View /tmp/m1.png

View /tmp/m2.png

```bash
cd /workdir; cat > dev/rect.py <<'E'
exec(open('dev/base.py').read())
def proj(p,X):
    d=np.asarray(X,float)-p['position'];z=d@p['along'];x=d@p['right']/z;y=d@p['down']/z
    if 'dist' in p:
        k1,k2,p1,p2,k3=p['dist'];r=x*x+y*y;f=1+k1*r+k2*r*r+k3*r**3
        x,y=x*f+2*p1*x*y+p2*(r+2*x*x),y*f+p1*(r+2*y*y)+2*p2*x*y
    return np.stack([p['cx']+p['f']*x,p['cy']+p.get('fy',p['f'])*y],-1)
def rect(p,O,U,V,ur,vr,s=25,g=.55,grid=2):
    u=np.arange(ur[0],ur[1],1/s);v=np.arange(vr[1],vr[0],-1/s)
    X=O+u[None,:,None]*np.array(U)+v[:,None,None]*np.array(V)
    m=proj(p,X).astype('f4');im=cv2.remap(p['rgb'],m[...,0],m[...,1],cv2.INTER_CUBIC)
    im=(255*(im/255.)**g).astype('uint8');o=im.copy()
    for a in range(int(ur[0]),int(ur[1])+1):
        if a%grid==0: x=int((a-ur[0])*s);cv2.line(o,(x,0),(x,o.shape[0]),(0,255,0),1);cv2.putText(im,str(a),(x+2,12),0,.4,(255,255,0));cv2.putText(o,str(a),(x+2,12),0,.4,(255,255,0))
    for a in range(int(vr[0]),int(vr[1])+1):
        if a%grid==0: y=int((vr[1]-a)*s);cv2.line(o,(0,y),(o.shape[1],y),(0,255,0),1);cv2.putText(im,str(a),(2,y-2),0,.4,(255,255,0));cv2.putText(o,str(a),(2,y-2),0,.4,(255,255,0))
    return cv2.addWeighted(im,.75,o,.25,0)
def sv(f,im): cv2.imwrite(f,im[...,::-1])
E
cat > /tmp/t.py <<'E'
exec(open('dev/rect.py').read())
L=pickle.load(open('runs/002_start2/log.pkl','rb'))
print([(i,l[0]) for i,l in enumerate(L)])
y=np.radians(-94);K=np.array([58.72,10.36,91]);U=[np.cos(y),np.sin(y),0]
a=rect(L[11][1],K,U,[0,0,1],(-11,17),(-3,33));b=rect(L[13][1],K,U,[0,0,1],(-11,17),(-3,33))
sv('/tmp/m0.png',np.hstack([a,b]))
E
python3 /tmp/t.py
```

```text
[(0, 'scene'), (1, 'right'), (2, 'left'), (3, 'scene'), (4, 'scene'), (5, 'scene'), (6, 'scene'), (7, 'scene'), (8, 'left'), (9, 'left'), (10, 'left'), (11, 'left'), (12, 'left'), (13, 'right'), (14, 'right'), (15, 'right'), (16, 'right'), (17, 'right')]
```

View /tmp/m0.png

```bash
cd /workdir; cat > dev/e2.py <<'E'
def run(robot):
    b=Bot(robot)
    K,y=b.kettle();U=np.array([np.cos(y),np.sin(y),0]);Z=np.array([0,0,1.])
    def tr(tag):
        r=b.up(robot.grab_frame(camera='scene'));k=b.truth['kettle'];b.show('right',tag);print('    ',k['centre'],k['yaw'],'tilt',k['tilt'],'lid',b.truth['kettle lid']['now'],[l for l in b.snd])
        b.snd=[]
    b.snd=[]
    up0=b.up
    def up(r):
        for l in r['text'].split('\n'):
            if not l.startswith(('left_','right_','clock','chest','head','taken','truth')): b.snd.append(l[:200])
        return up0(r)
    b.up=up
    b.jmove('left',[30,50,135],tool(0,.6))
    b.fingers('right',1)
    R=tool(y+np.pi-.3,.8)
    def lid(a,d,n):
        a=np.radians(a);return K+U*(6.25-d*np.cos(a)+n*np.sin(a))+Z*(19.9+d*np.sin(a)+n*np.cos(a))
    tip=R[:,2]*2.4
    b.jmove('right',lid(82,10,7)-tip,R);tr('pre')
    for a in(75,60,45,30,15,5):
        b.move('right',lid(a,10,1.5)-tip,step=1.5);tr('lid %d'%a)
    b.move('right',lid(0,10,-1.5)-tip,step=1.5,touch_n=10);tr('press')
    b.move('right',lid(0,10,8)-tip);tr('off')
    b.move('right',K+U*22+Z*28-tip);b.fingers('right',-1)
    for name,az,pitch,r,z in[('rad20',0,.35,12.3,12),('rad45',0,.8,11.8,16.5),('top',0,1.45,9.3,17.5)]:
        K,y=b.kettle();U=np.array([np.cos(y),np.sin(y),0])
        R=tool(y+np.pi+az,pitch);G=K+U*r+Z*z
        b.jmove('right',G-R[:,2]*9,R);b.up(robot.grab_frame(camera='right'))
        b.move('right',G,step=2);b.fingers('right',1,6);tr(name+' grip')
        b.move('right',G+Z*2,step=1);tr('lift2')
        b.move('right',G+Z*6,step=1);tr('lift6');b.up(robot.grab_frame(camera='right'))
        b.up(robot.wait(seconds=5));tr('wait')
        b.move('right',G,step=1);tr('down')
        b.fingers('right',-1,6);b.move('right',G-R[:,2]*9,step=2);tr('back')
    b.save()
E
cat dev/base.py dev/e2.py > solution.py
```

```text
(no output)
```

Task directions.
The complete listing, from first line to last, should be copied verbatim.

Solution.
View /tmp/m1.png

View /tmp/m2.png

```bash
cd /workdir; cat > dev/rect.py <<'E'
exec(open('dev/base.py').read())
def proj(p,X):
    d=np.asarray(X,float)-p['position'];z=d@p['along'];x=d@p['right']/z;y=d@p['down']/z
    if 'dist' in p:
        k1,k2,p1,p2,k3=p['dist'];r=x*x+y*y;f=1+k1*r+k2*r*r+k3*r**3
        x,y=x*f+2*p1*x*y+p2*(r+2*x*x),y*f+p1*(r+2*y*y)+2*p2*x*y
    return np.stack([p['cx']+p['f']*x,p['cy']+p.get('fy',p['f'])*y],-1)
def rect(p,O,U,V,ur,vr,s=25,g=.55,grid=2):
    u=np.arange(ur[0],ur[1],1/s);v=np.arange(vr[1],vr[0],-1/s)
    X=O+u[None,:,None]*np.array(U)+v[:,None,None]*np.array(V)
    m=proj(p,X).astype('f4');im=cv2.remap(p['rgb'],m[...,0],m[...,1],cv2.INTER_CUBIC)
    im=(255*(im/255.)**g).astype('uint8');o=im.copy()
    for a in range(int(ur[0]),int(ur[1])+1):
        if a%grid==0: x=int((a-ur[0])*s);cv2.line(o,(x,0),(x,o.shape[0]),(0,255,0),1);cv2.putText(im,str(a),(x+2,12),0,.4,(255,255,0));cv2.putText(o,str(a),(x+2,12),0,.4,(255,255,0))
    for a in range(int(vr[0]),int(vr[1])+1):
        if a%grid==0: y=int((vr[1]-a)*s);cv2.line(o,(0,y),(o.shape[1],y),(0,255,0),1);cv2.putText(im,str(a),(2,y-2),0,.4,(255,255,0));cv2.putText(o,str(a),(2,y-2),0,.4,(255,255,0))
    return cv2.addWeighted(im,.75,o,.25,0)
def sv(f,im): cv2.imwrite(f,im[...,::-1])
E
cat > /tmp/t.py <<'E'
exec(open('dev/rect.py').read())
L=pickle.load(open('runs/002_start2/log.pkl','rb'))
print([(i,l[0]) for i,l in enumerate(L)])
y=np.radians(-94);K=np.array([58.72,10.36,91]);U=[np.cos(y),np.sin(y),0]
a=rect(L[11][1],K,U,[0,0,1],(-11,17),(-3,33));b=rect(L[13][1],K,U,[0,0,1],(-11,17),(-3,33))
sv('/tmp/m0.png',np.hstack([a,b]))
E
python3 /tmp/t.py
```

```text
[(0, 'scene'), (1, 'right'), (2, 'left'), (3, 'scene'), (4, 'scene'), (5, 'scene'), (6, 'scene'), (7, 'scene'), (8, 'left'), (9, 'left'), (10, 'left'), (11, 'left'), (12, 'left'), (13, 'right'), (14, 'right'), (15, 'right'), (16, 'right'), (17, 'right')]
```

View /tmp/m0.png

```bash
cd /workdir; cat > dev/e2.py <<'E'
def run(robot):
    b=Bot(robot)
    K,y=b.kettle();U=np.array([np.cos(y),np.sin(y),0]);Z=np.array([0,0,1.])
    def tr(tag):
        r=b.up(robot.grab_frame(camera='scene'));k=b.truth['kettle'];b.show('right',tag);print('    ',k['centre'],k['yaw'],'tilt',k['tilt'],'lid',b.truth['kettle lid']['now'],[l for l in b.snd])
        b.snd=[]
    b.snd=[]
    up0=b.up
    def up(r):
        for l in r['text'].split('\n'):
            if not l.startswith(('left_','right_','clock','chest','head','taken','truth')): b.snd.append(l[:200])
        return up0(r)
    b.up=up
    b.jmove('left',[30,50,135],tool(0,.6))
    b.fingers('right',1)
    R=tool(y+np.pi-.3,.8)
    def lid(a,d,n):
        a=np.radians(a);return K+U*(6.25-d*np.cos(a)+n*np.sin(a))+Z*(19.9+d*np.sin(a)+n*np.cos(a))
    tip=R[:,2]*2.4
    b.jmove('right',lid(82,10,7)-tip,R);tr('pre')
    for a in(75,60,45,30,15,5):
        b.move('right',lid(a,10,1.5)-tip,step=1.5);tr('lid %d'%a)
    b.move('right',lid(0,10,-1.5)-tip,step=1.5,touch_n=10);tr('press')
    b.move('right',lid(0,10,8)-tip);tr('off')
    b.move('right',K+U*22+Z*28-tip);b.fingers('right',-1)
    for name,az,pitch,r,z in[('rad20',0,.35,12.3,12),('rad45',0,.8,11.8,16.5),('top',0,1.45,9.3,17.5)]:
        K,y=b.kettle();U=np.array([np.cos(y),np.sin(y),0])
        R=tool(y+np.pi+az,pitch);G=K+U*r+Z*z
        b.jmove('right',G-R[:,2]*9,R);b.up(robot.grab_frame(camera='right'))
        b.move('right',G,step=2);b.fingers('right',1,6);tr(name+' grip')
        b.move('right',G+Z*2,step=1);tr('lift2')
        b.move('right',G+Z*6,step=1);tr('lift6');b.up(robot.grab_frame(camera='right'))
        b.up(robot.wait(seconds=5));tr('wait')
        b.move('right',G,step=1);tr('down')
        b.fingers('right',-1,6);b.move('right',G-R[:,2]*9,step=2);tr('back')
    b.save()
E
cat dev/base.py dev/e2.py > solution.py
```

```text
(no output)
```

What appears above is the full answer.